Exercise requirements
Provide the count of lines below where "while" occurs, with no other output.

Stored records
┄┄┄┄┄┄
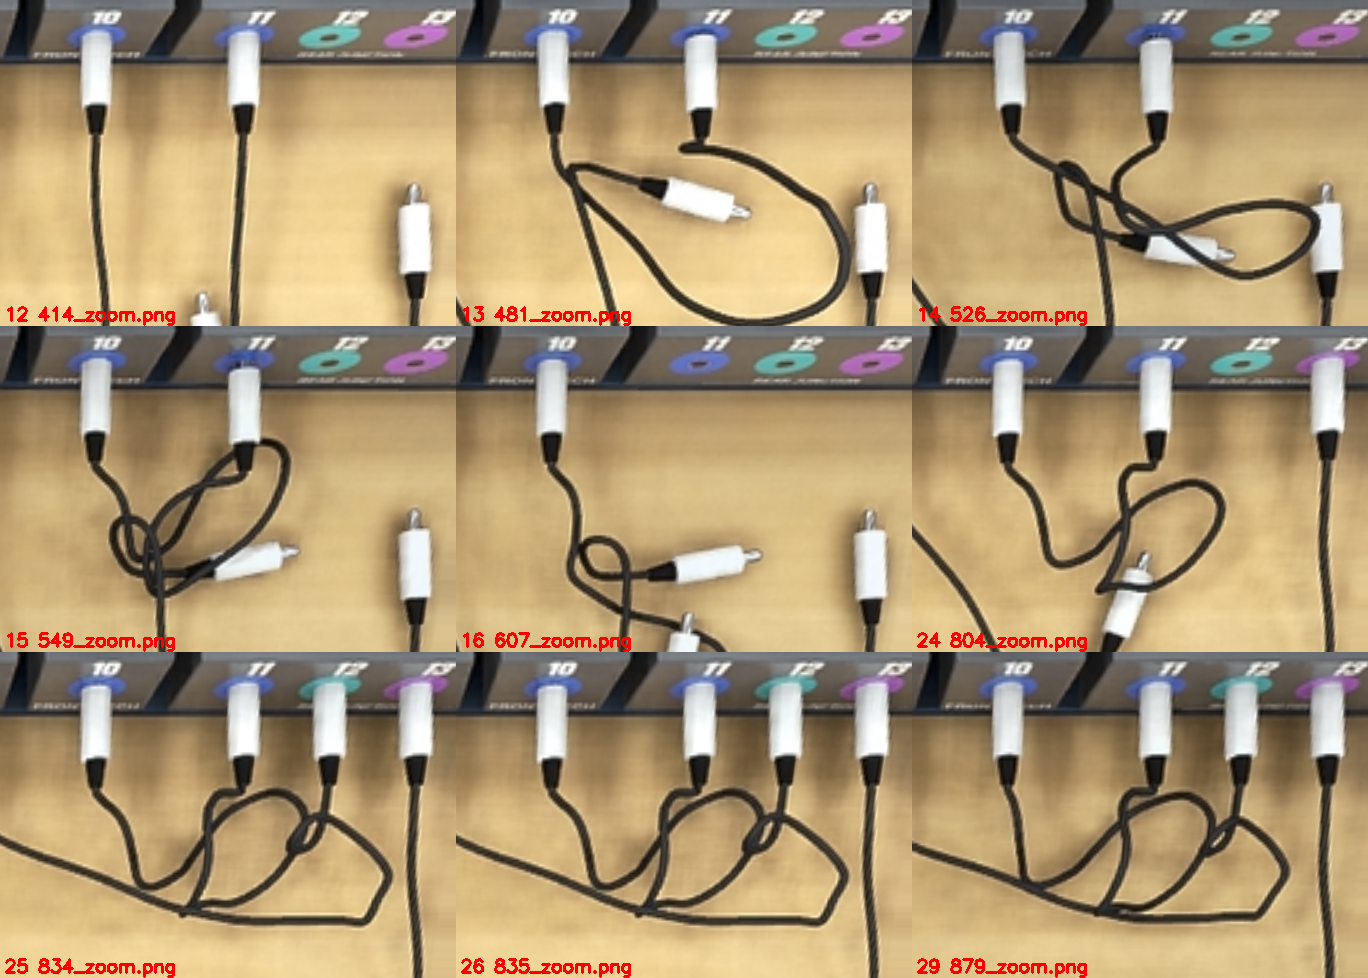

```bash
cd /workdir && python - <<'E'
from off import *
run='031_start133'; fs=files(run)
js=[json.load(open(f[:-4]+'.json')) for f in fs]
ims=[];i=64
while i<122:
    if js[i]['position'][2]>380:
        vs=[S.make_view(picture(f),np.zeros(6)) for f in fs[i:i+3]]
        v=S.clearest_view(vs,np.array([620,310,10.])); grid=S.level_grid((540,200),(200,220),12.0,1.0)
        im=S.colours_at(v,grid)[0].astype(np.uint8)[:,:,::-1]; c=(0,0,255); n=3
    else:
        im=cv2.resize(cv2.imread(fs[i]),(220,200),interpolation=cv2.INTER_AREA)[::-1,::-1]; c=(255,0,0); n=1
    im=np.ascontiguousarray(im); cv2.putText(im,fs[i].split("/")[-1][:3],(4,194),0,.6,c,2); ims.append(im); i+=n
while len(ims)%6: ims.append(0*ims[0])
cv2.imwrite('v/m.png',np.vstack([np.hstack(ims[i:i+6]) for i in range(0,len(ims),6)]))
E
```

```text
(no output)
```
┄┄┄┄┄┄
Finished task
2